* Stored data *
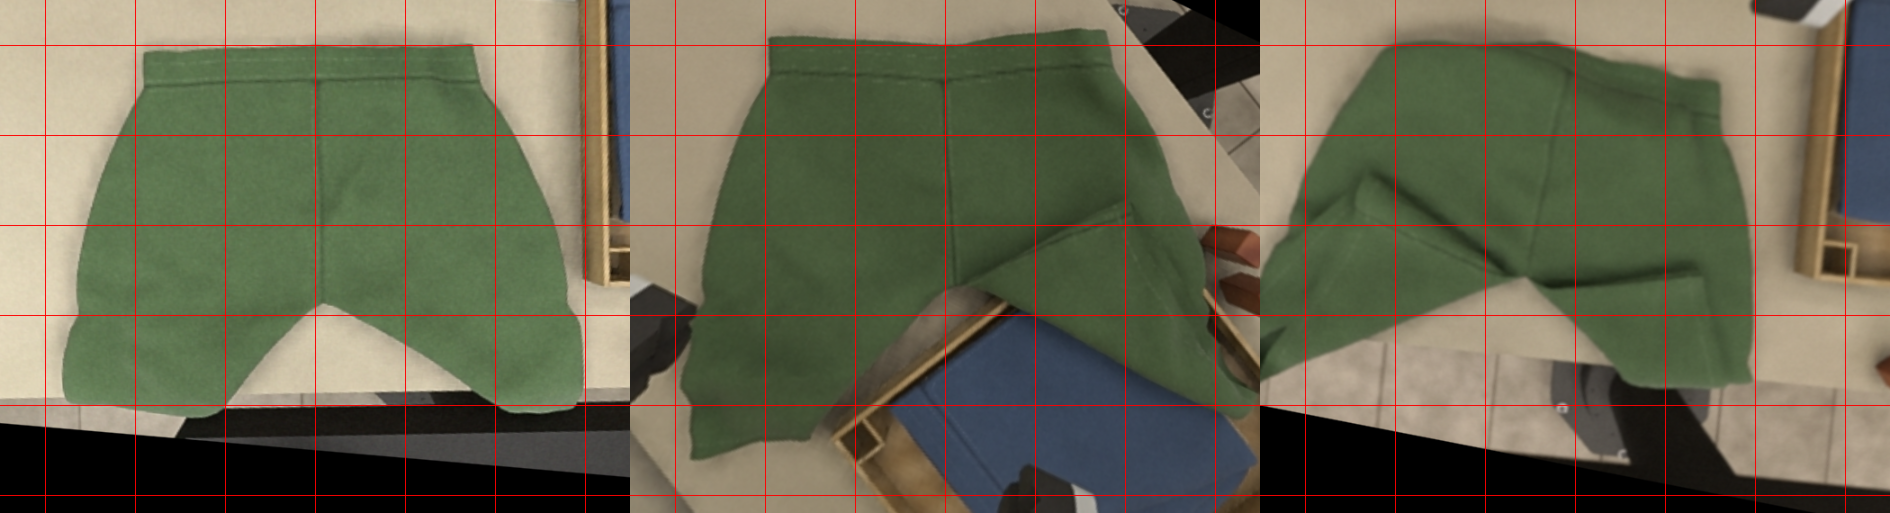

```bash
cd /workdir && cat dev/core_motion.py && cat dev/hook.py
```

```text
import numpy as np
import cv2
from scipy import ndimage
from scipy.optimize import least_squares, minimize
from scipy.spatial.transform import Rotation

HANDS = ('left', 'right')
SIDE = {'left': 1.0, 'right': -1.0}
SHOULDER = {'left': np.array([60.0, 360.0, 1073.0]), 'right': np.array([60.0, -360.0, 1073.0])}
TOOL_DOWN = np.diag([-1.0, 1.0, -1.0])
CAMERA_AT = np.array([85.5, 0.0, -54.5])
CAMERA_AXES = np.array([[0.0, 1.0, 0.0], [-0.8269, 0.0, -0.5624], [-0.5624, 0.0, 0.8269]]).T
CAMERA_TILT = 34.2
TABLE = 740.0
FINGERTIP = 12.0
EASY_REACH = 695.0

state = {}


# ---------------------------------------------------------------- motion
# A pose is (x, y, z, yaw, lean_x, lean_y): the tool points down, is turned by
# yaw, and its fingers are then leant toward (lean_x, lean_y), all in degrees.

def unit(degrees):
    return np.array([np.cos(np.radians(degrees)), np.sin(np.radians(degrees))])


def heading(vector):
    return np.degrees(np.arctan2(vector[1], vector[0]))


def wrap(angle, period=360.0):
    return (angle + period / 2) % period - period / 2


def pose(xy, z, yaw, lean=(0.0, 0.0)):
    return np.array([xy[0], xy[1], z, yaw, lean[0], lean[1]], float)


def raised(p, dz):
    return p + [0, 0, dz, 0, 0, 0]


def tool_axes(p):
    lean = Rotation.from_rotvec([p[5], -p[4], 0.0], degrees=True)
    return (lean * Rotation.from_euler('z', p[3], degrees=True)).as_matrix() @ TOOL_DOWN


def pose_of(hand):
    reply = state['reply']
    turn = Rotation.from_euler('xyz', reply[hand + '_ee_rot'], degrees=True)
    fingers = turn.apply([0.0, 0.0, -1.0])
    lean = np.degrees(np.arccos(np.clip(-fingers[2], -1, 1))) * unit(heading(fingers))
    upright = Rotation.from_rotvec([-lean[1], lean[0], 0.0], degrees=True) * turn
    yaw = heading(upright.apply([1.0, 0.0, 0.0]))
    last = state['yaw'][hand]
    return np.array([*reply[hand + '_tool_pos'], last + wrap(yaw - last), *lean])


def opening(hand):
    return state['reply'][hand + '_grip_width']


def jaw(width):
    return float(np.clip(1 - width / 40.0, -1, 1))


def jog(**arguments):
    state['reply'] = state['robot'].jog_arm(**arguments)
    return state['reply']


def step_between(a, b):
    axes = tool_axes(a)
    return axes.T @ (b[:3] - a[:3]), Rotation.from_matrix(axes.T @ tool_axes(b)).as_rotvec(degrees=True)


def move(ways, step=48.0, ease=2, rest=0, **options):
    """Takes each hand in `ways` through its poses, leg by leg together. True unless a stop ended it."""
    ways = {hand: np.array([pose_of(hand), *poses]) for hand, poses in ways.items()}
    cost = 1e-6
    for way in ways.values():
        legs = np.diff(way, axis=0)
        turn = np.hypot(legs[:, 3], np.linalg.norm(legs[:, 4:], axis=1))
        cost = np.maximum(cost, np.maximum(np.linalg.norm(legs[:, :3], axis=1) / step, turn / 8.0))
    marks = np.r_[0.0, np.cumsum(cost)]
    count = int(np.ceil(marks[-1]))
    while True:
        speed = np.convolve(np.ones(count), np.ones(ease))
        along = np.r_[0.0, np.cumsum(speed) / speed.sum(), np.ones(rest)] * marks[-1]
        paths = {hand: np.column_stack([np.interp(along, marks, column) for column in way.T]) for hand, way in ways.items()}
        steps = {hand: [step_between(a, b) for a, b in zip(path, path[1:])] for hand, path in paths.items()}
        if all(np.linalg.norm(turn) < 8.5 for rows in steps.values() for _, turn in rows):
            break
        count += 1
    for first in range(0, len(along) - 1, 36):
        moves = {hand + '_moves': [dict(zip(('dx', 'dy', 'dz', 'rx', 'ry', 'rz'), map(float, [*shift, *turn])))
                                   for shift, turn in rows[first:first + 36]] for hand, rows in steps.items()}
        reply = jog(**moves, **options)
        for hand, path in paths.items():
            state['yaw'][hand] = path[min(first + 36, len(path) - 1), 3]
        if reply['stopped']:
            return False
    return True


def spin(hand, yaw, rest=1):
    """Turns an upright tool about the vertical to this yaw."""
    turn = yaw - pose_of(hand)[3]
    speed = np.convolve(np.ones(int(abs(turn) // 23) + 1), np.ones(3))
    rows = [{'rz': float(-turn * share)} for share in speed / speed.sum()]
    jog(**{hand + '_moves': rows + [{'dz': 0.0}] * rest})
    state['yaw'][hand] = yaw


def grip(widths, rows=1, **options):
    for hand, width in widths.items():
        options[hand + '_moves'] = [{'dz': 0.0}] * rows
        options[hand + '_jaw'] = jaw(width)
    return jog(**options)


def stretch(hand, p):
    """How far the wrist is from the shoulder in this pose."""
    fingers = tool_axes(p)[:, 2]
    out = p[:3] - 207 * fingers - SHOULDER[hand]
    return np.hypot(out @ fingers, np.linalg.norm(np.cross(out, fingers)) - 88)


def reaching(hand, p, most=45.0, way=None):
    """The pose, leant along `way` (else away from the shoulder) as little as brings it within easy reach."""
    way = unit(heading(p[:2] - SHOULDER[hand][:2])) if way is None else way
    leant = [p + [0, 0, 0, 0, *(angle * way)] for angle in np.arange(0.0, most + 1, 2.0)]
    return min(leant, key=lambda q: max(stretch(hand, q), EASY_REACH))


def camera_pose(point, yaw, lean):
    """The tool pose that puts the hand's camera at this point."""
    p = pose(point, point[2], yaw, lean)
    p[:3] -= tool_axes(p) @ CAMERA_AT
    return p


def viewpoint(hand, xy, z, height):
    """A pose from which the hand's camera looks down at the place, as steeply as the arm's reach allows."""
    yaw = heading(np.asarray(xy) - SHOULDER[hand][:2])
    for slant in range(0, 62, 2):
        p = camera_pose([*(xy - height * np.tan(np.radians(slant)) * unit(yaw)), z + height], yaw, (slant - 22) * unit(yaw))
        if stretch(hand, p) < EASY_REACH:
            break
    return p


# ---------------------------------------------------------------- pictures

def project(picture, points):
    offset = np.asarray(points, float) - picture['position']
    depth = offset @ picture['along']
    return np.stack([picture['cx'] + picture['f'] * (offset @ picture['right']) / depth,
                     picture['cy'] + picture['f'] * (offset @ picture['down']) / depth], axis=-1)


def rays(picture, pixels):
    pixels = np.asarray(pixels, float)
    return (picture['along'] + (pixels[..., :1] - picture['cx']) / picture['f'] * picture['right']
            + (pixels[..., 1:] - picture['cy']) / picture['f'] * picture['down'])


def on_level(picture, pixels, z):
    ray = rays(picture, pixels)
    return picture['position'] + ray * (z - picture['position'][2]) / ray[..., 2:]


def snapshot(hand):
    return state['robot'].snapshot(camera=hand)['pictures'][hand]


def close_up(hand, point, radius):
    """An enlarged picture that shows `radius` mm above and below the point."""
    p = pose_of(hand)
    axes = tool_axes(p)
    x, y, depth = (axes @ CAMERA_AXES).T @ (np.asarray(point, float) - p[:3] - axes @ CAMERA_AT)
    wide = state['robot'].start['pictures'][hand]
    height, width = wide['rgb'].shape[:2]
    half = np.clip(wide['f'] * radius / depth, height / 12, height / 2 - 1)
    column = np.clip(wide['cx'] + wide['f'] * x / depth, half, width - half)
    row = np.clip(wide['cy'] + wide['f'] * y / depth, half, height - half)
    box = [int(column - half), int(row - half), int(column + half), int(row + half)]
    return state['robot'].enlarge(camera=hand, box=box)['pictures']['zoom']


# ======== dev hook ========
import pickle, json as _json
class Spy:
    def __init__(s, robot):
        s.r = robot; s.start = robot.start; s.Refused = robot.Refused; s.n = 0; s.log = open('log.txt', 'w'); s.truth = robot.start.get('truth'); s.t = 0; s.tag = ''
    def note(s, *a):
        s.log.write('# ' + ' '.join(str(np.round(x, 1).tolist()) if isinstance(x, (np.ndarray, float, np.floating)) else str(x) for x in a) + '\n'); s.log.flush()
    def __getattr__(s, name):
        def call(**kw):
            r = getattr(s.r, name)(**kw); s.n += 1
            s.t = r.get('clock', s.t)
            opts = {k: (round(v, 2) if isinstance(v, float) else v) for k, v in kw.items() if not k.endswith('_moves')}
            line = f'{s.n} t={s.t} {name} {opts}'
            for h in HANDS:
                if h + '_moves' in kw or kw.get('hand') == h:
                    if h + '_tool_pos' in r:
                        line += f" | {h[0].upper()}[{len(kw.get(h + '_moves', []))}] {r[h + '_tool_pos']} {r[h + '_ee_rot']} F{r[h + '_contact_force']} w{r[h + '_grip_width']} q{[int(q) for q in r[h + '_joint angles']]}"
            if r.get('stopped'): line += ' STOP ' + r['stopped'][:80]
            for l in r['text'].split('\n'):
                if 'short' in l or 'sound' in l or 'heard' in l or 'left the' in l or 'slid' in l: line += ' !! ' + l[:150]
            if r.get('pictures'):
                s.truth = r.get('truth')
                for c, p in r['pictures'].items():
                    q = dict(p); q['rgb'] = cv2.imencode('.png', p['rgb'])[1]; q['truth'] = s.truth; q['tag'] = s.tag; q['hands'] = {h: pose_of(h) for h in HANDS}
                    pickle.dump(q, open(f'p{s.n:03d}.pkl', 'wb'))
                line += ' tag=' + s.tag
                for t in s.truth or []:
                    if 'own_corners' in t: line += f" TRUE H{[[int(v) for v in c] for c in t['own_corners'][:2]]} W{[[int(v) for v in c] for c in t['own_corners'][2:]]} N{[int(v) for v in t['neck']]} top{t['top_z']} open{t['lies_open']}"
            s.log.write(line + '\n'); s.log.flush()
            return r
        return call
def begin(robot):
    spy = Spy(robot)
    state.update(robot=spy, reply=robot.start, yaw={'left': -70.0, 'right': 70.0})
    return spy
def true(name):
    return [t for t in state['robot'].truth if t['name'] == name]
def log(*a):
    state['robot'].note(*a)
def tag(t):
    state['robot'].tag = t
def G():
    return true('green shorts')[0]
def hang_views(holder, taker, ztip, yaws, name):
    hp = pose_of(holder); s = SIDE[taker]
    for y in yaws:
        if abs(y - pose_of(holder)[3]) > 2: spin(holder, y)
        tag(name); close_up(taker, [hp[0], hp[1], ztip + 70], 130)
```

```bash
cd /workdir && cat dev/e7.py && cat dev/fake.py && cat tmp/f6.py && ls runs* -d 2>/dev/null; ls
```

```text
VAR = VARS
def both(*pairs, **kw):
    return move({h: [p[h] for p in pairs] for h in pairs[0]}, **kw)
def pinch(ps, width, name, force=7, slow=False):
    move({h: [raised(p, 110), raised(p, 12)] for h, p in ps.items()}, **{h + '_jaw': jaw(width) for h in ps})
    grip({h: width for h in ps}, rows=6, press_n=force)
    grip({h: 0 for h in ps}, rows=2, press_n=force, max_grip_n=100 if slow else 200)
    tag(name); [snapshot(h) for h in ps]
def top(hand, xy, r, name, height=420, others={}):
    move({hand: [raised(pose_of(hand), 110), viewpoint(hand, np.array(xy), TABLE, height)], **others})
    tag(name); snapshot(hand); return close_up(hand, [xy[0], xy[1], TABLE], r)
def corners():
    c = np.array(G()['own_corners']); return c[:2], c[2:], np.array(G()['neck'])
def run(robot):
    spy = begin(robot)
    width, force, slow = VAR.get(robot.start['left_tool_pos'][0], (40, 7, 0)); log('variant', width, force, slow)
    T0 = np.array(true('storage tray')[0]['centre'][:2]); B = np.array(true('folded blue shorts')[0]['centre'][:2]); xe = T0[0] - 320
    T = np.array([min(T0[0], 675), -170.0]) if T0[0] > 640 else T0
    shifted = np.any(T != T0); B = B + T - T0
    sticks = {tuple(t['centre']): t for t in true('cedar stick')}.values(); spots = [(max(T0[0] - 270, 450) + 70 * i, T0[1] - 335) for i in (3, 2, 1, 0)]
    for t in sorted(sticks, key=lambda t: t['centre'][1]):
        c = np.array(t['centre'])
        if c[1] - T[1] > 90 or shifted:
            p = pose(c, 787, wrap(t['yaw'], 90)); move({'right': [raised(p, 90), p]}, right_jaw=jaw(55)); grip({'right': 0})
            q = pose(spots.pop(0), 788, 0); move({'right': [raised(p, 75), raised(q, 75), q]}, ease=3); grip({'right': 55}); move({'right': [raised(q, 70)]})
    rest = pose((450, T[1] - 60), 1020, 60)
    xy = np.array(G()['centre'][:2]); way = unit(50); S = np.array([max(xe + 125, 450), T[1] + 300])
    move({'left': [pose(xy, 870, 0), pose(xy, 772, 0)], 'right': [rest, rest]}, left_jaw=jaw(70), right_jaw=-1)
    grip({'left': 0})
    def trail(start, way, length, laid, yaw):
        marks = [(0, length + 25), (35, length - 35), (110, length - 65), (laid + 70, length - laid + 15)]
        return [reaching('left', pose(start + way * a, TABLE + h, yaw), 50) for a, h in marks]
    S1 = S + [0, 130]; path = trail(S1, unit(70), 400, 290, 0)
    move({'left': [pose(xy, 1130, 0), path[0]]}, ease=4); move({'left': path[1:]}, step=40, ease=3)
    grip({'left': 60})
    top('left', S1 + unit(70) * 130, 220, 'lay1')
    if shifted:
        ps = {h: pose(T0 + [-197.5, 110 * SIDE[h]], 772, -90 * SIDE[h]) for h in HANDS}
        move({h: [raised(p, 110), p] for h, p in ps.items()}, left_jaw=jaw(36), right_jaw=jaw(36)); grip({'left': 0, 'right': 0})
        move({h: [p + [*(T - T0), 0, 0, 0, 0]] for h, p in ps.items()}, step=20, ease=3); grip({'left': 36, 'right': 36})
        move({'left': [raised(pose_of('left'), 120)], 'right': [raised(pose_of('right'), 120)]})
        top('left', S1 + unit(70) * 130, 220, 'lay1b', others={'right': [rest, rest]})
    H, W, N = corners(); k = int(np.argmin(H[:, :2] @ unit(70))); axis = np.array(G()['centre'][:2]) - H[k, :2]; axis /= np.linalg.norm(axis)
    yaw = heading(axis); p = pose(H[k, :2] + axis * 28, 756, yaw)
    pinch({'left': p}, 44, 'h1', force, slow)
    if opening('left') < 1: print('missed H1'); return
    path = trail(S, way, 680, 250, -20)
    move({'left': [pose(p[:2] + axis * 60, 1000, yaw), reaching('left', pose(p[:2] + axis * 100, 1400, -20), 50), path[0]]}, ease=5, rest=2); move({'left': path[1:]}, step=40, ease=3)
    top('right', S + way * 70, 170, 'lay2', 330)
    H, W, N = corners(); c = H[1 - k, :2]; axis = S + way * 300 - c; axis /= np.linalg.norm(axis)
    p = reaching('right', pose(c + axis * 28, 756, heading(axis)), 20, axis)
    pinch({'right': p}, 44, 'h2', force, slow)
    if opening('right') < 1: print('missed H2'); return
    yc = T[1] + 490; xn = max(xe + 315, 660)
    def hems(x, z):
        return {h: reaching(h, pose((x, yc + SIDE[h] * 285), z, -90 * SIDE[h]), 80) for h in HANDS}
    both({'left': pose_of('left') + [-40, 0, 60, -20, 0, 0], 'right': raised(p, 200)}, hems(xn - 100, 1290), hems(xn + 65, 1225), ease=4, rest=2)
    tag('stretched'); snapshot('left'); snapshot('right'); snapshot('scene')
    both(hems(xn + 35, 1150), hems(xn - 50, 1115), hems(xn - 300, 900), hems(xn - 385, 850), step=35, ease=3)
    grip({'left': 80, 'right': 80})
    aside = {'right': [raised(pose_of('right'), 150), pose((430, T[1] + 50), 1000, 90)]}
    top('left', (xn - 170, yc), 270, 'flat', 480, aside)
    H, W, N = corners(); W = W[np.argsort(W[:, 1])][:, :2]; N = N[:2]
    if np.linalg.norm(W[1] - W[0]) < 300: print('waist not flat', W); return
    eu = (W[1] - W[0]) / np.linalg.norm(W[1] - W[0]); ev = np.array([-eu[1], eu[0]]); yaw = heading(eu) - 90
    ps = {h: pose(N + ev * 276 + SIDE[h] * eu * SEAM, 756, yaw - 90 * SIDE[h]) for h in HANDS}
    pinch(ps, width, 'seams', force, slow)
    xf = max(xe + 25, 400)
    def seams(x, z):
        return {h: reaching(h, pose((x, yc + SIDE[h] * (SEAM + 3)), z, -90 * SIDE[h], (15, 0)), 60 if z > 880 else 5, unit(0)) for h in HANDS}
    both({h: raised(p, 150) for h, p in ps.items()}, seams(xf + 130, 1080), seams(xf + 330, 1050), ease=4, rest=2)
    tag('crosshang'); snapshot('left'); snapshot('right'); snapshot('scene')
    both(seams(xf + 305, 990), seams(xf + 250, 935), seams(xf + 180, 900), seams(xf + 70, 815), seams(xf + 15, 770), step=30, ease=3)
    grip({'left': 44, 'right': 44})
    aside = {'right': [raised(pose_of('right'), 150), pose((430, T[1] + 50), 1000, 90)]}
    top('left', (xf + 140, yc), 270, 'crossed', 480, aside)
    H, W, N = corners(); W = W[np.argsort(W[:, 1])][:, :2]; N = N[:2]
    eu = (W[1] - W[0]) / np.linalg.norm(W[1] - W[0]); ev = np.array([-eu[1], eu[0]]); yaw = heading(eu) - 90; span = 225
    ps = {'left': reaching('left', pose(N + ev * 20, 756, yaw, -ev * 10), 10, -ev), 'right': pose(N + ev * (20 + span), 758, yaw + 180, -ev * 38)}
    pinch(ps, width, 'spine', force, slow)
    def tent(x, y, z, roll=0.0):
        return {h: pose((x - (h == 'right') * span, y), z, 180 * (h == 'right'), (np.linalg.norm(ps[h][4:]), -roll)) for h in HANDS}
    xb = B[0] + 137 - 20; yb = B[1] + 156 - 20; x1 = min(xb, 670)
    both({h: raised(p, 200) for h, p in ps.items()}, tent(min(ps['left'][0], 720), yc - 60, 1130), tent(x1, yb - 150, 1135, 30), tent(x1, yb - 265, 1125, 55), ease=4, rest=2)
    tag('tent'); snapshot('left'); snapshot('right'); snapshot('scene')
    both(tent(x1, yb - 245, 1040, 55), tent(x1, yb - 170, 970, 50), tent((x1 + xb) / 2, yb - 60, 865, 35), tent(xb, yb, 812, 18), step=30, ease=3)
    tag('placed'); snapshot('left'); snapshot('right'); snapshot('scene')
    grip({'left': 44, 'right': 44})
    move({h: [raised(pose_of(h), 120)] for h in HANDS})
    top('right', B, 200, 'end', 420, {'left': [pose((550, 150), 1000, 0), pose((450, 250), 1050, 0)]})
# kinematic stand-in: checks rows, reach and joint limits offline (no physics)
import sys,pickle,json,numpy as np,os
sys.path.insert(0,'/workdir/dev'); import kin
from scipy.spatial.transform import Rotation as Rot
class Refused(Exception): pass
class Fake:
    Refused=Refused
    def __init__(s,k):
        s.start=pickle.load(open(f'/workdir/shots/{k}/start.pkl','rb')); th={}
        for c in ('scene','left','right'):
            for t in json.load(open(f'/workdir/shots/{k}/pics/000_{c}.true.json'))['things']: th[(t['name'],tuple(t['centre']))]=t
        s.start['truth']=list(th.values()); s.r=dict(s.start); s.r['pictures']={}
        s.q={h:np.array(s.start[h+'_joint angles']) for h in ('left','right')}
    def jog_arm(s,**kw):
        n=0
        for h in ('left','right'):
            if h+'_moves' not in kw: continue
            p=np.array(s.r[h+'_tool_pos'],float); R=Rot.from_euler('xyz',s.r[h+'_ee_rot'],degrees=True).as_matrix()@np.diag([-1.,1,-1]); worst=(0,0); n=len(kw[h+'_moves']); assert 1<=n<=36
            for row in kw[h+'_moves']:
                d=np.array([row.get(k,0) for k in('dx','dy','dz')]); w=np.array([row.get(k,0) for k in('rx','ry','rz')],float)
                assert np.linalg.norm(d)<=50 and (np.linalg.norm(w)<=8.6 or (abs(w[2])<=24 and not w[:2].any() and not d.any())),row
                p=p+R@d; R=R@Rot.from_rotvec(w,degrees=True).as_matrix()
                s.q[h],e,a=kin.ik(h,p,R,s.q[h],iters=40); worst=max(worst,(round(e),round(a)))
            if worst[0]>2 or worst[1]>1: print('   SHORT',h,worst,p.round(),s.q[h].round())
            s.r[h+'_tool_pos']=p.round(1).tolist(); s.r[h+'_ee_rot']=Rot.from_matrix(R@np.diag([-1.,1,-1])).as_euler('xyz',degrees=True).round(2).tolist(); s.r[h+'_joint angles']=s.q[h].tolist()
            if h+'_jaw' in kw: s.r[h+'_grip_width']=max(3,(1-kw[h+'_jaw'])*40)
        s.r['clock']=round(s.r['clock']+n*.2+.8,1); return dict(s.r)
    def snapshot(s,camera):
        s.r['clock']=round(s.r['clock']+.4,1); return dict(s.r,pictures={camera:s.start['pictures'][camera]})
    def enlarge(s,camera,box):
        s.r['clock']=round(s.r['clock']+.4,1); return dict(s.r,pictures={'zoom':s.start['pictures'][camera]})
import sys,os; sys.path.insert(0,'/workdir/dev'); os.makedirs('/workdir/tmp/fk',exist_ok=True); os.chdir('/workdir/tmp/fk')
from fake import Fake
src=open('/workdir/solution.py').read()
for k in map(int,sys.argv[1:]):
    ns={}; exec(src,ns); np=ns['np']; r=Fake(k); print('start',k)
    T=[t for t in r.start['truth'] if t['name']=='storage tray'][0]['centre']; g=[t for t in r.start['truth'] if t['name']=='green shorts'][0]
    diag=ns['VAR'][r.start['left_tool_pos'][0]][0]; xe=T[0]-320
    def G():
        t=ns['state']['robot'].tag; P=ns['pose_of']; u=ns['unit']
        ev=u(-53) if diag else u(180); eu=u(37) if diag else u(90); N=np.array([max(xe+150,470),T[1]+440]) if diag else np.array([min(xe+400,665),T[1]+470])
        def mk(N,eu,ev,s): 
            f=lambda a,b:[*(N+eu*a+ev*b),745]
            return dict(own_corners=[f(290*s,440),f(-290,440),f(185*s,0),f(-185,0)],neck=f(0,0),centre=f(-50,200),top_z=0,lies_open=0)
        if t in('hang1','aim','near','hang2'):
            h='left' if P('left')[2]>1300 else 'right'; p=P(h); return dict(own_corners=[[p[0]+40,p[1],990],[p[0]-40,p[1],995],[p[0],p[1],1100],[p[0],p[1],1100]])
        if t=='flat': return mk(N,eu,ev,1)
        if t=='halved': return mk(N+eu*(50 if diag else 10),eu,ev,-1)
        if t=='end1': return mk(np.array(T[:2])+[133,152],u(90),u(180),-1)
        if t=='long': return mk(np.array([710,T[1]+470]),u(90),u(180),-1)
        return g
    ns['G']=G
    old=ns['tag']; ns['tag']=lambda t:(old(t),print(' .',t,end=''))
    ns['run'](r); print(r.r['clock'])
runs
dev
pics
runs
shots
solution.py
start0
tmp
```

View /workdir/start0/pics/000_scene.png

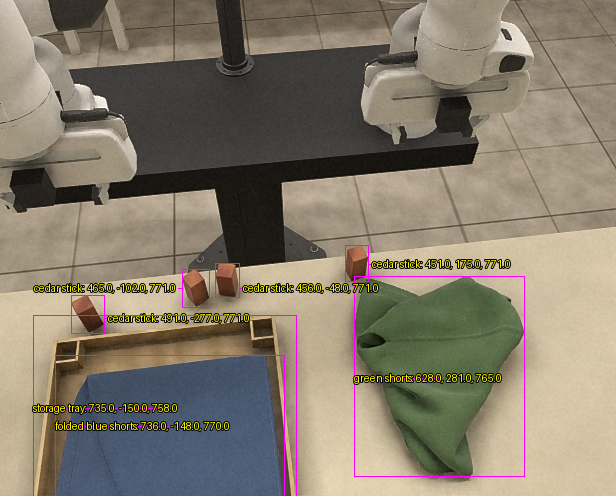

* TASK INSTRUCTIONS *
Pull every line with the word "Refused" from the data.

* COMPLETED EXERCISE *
        s.r = robot; s.start = robot.start; s.Refused = robot.Refused; s.n = 0; s.log = open('log.txt', 'w'); s.truth = robot.start.get('truth'); s.t = 0; s.tag = ''
class Refused(Exception): pass
    Refused=Refused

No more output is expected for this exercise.